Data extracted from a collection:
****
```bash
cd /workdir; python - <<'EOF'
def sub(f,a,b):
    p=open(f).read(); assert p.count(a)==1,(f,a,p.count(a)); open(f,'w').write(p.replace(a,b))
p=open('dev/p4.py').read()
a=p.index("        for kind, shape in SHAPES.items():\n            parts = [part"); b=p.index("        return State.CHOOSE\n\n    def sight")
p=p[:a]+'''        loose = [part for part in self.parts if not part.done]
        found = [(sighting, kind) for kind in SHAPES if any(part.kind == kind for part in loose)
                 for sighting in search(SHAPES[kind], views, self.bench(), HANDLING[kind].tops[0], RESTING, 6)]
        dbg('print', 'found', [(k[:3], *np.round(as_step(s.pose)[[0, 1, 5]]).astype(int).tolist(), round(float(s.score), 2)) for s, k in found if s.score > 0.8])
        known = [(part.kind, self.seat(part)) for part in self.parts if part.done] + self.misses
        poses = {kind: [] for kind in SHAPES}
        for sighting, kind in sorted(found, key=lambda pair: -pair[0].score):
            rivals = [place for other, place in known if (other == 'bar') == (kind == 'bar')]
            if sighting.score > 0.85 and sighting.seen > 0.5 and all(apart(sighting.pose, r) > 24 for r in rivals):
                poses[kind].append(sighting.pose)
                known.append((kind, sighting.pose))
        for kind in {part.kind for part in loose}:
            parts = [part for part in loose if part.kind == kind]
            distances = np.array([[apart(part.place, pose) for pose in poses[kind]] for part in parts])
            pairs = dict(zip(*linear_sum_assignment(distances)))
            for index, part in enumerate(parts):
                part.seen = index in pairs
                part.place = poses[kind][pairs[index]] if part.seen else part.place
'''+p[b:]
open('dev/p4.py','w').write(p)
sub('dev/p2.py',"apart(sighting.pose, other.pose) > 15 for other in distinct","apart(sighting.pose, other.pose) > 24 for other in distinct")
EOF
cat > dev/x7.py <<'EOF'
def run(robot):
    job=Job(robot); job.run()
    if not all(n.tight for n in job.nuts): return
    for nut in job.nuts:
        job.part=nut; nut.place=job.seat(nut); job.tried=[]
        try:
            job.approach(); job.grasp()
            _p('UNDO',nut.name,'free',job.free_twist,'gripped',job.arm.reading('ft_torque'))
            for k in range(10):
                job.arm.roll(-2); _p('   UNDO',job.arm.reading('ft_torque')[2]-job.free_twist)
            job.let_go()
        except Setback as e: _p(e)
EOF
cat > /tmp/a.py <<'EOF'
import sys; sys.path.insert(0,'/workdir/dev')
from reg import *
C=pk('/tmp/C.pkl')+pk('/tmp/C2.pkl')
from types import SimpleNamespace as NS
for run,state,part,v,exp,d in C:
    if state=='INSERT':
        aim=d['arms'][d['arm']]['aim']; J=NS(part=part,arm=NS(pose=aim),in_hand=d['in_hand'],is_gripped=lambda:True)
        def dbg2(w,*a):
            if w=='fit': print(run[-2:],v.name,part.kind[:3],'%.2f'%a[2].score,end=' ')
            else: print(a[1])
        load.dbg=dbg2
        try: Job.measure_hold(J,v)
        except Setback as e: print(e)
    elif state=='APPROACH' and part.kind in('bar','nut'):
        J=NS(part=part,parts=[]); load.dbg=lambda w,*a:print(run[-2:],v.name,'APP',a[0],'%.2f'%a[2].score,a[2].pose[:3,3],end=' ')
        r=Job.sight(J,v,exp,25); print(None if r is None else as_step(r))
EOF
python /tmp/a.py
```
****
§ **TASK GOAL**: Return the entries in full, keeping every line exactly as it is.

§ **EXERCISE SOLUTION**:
```bash
cd /workdir; python - <<'EOF'
def sub(f,a,b):
    p=open(f).read(); assert p.count(a)==1,(f,a,p.count(a)); open(f,'w').write(p.replace(a,b))
p=open('dev/p4.py').read()
a=p.index("        for kind, shape in SHAPES.items():\n            parts = [part"); b=p.index("        return State.CHOOSE\n\n    def sight")
p=p[:a]+'''        loose = [part for part in self.parts if not part.done]
        found = [(sighting, kind) for kind in SHAPES if any(part.kind == kind for part in loose)
                 for sighting in search(SHAPES[kind], views, self.bench(), HANDLING[kind].tops[0], RESTING, 6)]
        dbg('print', 'found', [(k[:3], *np.round(as_step(s.pose)[[0, 1, 5]]).astype(int).tolist(), round(float(s.score), 2)) for s, k in found if s.score > 0.8])
        known = [(part.kind, self.seat(part)) for part in self.parts if part.done] + self.misses
        poses = {kind: [] for kind in SHAPES}
        for sighting, kind in sorted(found, key=lambda pair: -pair[0].score):
            rivals = [place for other, place in known if (other == 'bar') == (kind == 'bar')]
            if sighting.score > 0.85 and sighting.seen > 0.5 and all(apart(sighting.pose, r) > 24 for r in rivals):
                poses[kind].append(sighting.pose)
                known.append((kind, sighting.pose))
        for kind in {part.kind for part in loose}:
            parts = [part for part in loose if part.kind == kind]
            distances = np.array([[apart(part.place, pose) for pose in poses[kind]] for part in parts])
            pairs = dict(zip(*linear_sum_assignment(distances)))
            for index, part in enumerate(parts):
                part.seen = index in pairs
                part.place = poses[kind][pairs[index]] if part.seen else part.place
'''+p[b:]
open('dev/p4.py','w').write(p)
sub('dev/p2.py',"apart(sighting.pose, other.pose) > 15 for other in distinct","apart(sighting.pose, other.pose) > 24 for other in distinct")
EOF
cat > dev/x7.py <<'EOF'
def run(robot):
    job=Job(robot); job.run()
    if not all(n.tight for n in job.nuts): return
    for nut in job.nuts:
        job.part=nut; nut.place=job.seat(nut); job.tried=[]
        try:
            job.approach(); job.grasp()
            _p('UNDO',nut.name,'free',job.free_twist,'gripped',job.arm.reading('ft_torque'))
            for k in range(10):
                job.arm.roll(-2); _p('   UNDO',job.arm.reading('ft_torque')[2]-job.free_twist)
            job.let_go()
        except Setback as e: _p(e)
EOF
cat > /tmp/a.py <<'EOF'
import sys; sys.path.insert(0,'/workdir/dev')
from reg import *
C=pk('/tmp/C.pkl')+pk('/tmp/C2.pkl')
from types import SimpleNamespace as NS
for run,state,part,v,exp,d in C:
    if state=='INSERT':
        aim=d['arms'][d['arm']]['aim']; J=NS(part=part,arm=NS(pose=aim),in_hand=d['in_hand'],is_gripped=lambda:True)
        def dbg2(w,*a):
            if w=='fit': print(run[-2:],v.name,part.kind[:3],'%.2f'%a[2].score,end=' ')
            else: print(a[1])
        load.dbg=dbg2
        try: Job.measure_hold(J,v)
        except Setback as e: print(e)
    elif state=='APPROACH' and part.kind in('bar','nut'):
        J=NS(part=part,parts=[]); load.dbg=lambda w,*a:print(run[-2:],v.name,'APP',a[0],'%.2f'%a[2].score,a[2].pose[:3,3],end=' ')
        r=Job.sight(J,v,exp,25); print(None if r is None else as_step(r))
EOF
python /tmp/a.py
```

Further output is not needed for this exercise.